The Federal Balanced Budget Act of 1997 established the Critical Access Hospital Program. The program allows more flexibility in staffing and simplified billing methods, and it creates incentives to integrate health delivery systems. Washington currently has 38 hospitals certified as critical access hospitals. Payments to critical access hospitals under Washington’s medical assistance programs are based on allowable costs. Larger urban private hospitals are reimbursed under the Prospective Payment System for inpatient services and the Outpatient Prospective Payment System for outpatient services.

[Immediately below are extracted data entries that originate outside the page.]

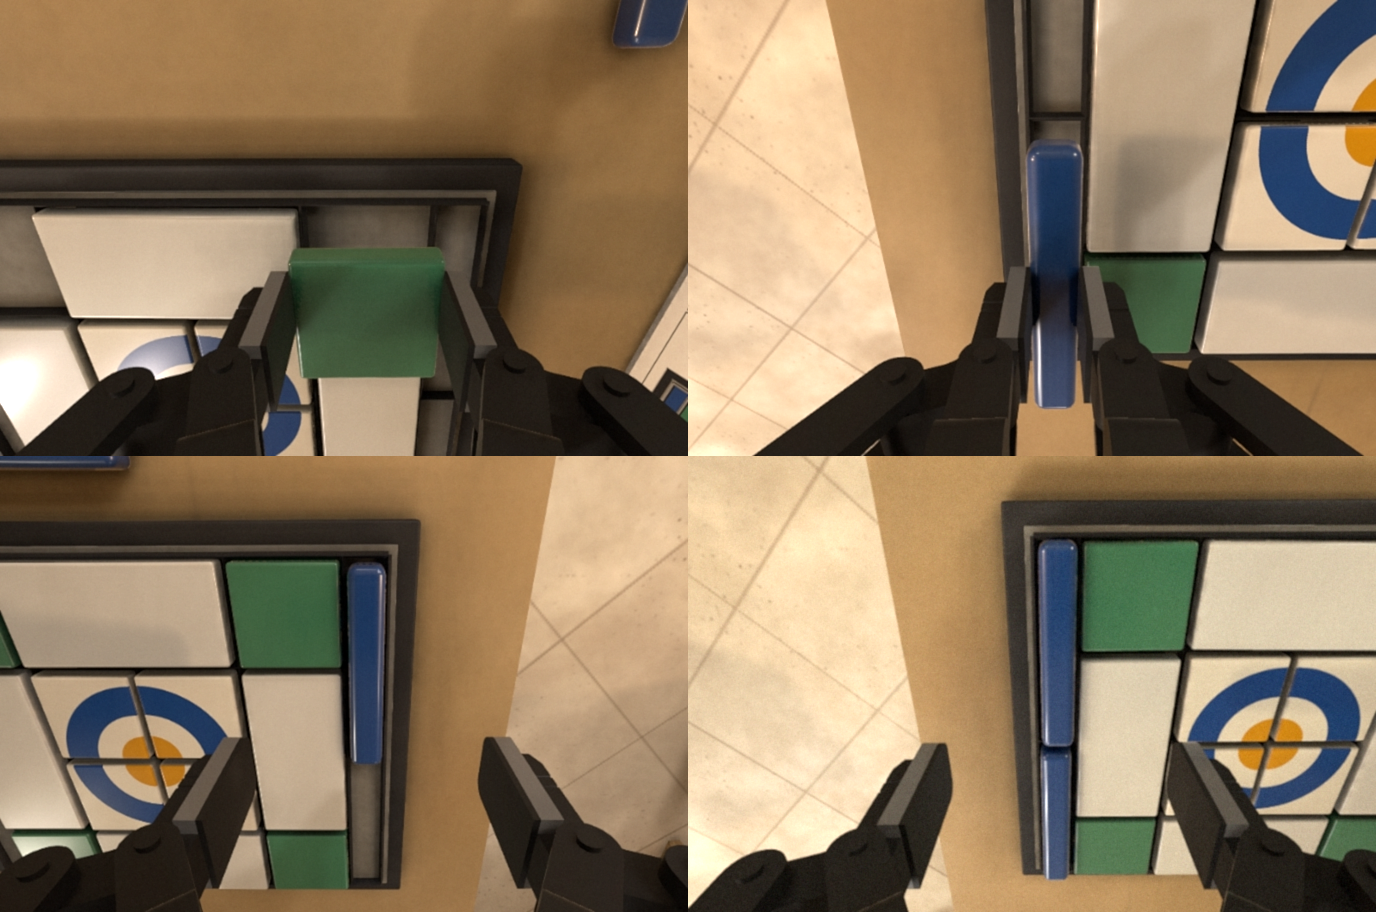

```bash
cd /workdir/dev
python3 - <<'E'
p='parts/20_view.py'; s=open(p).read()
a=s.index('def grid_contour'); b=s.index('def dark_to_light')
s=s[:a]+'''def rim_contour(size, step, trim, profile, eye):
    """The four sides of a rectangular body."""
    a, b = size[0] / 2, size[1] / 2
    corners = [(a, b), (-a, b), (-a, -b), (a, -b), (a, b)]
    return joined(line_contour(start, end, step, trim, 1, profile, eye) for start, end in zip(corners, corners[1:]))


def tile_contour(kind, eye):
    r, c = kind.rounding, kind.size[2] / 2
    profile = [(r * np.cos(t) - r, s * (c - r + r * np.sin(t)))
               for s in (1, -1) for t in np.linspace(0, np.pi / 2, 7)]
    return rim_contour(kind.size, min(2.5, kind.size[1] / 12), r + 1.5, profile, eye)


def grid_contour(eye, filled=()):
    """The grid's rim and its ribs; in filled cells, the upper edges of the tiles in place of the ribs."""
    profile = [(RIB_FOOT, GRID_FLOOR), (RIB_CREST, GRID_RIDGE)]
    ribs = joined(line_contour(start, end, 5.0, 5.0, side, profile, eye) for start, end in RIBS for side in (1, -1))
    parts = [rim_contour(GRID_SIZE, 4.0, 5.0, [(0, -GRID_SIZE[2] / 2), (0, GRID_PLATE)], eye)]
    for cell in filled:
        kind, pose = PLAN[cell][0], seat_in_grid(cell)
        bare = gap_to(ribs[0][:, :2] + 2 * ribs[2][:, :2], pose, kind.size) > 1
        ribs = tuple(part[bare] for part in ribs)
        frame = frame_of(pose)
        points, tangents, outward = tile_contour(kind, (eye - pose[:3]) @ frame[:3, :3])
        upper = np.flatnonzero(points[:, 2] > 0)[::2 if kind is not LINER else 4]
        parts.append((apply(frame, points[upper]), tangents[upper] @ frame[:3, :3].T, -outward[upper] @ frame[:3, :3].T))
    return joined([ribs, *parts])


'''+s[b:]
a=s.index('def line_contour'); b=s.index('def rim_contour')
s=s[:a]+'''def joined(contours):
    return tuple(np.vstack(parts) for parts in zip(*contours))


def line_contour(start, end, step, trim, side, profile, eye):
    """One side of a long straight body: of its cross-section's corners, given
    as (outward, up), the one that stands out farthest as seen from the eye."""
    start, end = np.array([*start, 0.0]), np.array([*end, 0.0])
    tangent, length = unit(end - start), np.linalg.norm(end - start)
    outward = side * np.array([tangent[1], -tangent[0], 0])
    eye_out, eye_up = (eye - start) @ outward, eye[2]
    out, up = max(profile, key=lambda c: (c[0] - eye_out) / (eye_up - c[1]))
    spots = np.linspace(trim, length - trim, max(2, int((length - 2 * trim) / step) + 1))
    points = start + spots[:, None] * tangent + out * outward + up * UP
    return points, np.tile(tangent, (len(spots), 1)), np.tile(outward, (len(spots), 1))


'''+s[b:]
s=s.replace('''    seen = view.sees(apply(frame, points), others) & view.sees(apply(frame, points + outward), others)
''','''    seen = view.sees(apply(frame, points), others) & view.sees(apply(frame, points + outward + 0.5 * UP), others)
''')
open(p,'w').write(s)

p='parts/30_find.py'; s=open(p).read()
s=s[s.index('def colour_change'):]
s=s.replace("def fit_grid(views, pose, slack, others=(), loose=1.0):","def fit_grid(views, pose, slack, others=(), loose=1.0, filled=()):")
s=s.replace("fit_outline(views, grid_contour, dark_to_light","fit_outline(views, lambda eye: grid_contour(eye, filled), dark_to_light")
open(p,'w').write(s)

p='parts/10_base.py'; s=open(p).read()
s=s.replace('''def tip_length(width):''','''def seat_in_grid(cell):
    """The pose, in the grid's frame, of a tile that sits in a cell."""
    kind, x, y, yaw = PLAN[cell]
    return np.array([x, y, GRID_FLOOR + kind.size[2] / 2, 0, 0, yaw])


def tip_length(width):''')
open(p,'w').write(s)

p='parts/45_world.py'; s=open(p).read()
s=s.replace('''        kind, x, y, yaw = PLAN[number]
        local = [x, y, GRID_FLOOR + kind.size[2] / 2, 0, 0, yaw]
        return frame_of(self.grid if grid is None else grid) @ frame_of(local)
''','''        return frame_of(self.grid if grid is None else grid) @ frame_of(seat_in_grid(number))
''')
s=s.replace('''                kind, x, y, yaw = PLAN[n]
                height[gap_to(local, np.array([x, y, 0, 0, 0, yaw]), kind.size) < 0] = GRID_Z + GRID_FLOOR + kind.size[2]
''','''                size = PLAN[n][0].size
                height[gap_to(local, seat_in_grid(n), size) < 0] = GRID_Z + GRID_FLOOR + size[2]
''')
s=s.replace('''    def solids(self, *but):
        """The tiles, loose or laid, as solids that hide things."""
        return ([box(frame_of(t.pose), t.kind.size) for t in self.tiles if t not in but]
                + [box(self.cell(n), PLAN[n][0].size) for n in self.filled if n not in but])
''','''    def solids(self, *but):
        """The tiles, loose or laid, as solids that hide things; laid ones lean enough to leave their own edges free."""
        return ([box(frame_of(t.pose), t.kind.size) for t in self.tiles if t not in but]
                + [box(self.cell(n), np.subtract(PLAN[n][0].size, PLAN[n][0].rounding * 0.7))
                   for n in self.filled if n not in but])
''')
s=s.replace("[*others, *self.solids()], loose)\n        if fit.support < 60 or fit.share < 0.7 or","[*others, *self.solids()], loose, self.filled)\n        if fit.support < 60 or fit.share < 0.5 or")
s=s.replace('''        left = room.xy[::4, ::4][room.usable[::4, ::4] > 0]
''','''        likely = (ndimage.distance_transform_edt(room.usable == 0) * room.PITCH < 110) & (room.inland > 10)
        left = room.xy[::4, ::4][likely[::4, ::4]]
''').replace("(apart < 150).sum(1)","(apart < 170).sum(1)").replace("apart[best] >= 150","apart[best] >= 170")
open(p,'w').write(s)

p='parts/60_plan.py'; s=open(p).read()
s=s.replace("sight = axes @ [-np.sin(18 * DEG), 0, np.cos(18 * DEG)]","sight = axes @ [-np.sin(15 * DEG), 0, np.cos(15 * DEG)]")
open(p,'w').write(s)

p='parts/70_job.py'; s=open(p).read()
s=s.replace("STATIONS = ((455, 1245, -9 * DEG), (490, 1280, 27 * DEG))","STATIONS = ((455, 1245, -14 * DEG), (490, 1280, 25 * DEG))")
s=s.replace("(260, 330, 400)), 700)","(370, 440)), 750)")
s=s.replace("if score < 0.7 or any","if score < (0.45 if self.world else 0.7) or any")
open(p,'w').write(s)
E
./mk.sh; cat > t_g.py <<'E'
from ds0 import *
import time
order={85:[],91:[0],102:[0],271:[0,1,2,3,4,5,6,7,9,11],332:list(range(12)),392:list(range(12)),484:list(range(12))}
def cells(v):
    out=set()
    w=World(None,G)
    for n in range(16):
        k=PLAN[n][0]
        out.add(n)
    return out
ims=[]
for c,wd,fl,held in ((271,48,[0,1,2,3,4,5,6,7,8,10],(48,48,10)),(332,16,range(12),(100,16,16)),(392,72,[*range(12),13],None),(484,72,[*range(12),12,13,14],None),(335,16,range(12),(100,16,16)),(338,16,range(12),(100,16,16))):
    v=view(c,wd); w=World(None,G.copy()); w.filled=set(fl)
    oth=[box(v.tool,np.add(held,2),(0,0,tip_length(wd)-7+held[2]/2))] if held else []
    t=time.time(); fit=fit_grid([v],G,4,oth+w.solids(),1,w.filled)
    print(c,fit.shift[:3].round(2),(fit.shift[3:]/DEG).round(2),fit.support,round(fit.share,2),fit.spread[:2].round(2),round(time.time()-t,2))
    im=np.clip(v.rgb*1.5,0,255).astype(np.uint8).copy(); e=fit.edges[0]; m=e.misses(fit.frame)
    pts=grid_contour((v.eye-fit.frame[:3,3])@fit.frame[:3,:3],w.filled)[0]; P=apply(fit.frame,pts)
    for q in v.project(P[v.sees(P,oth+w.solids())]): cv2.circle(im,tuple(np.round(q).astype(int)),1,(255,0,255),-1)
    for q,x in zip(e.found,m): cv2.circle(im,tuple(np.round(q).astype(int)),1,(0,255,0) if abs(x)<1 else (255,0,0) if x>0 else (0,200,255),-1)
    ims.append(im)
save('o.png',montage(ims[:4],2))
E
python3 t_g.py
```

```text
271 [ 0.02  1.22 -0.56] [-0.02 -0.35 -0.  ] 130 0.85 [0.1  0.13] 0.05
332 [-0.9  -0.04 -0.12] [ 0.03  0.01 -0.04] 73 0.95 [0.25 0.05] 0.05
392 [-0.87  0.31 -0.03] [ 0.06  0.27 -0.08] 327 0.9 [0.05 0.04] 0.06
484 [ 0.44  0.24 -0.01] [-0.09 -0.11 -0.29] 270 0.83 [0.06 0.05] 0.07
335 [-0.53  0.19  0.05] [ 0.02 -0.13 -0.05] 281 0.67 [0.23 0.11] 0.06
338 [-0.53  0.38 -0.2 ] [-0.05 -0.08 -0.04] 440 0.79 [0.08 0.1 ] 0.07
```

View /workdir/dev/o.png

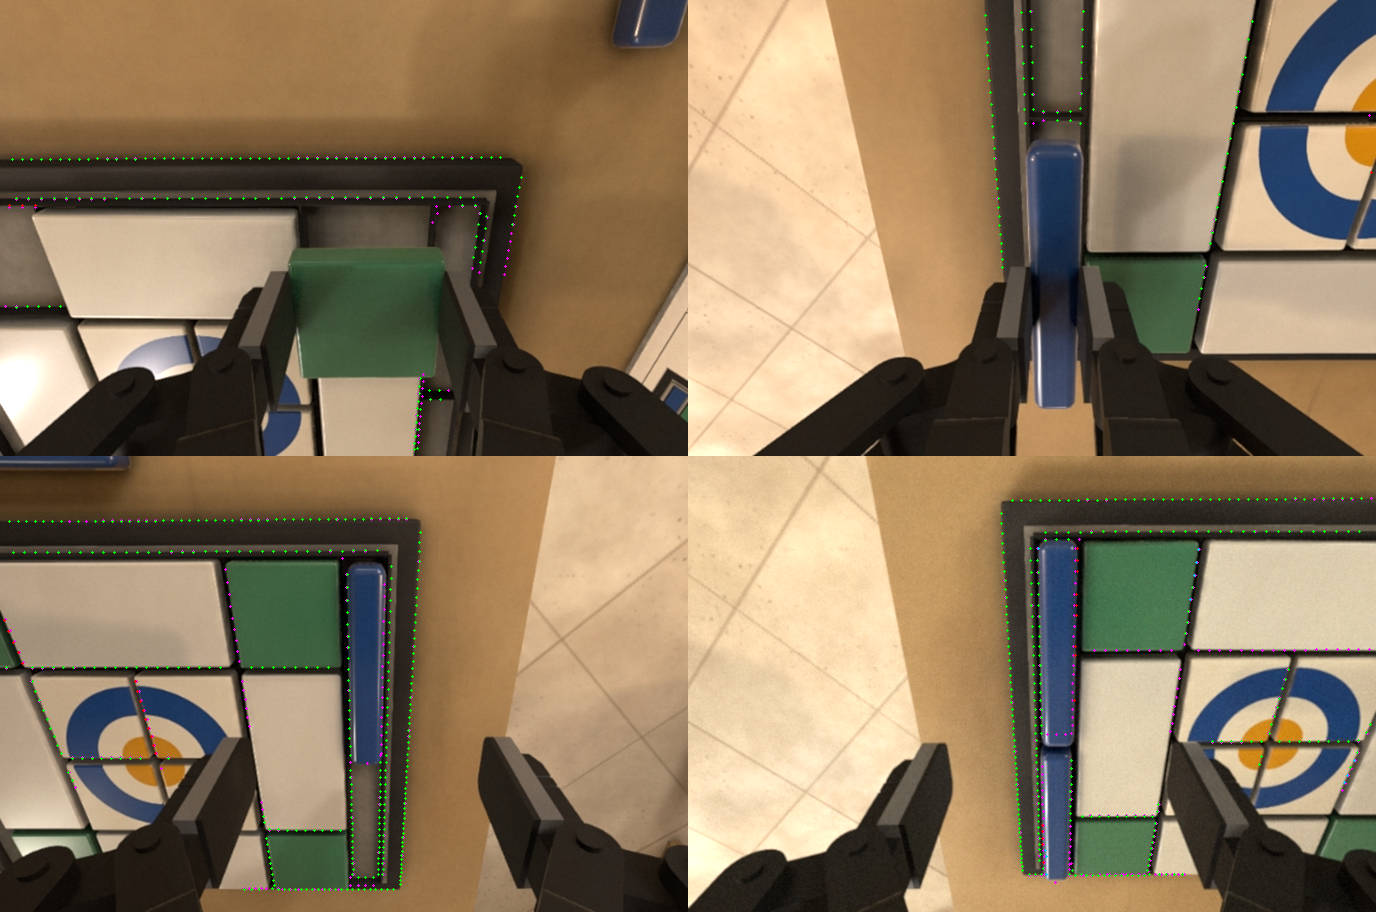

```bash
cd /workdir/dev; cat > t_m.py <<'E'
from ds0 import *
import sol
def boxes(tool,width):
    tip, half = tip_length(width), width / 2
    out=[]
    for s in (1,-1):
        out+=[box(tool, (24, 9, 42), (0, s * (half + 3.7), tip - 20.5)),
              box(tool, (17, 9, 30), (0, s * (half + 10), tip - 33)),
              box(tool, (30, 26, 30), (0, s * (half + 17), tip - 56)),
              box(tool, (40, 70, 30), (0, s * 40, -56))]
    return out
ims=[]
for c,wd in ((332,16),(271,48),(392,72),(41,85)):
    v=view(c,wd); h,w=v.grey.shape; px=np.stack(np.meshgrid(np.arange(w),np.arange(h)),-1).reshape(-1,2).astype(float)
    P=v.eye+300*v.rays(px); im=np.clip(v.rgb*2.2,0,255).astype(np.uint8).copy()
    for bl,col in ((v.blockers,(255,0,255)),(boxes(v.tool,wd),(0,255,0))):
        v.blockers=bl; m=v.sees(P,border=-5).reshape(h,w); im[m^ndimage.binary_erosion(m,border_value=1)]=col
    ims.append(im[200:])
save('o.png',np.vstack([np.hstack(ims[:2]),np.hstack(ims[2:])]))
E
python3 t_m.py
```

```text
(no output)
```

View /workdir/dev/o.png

Pursuant to Chapter 30, Laws of 2010, Engrossed Second Substitute House Bill 2956, hospital provider assessments are imposed on most hospitals and proceeds from the assessments are deposited into the Hospital Safety Net Assessment Fund (Fund). Money in the Fund may be used for various increases in hospital payments. The levels of the assessments and payments vary depending on the type of hospital.
Summary of Bill:
The HCA must specify in rule the methodology for paying critical access hospitals for services provided to clients of state medical assistance programs.
Critical access hospitals are excluded from the definition of “prospective payment system hospitals” for purposes of the Hospital Safety Net Assessment program.
Appropriation: None.
Fiscal Note: Available.
Effective Date: The bill takes effect 90 days after adjournment of the session in which the bill is passed.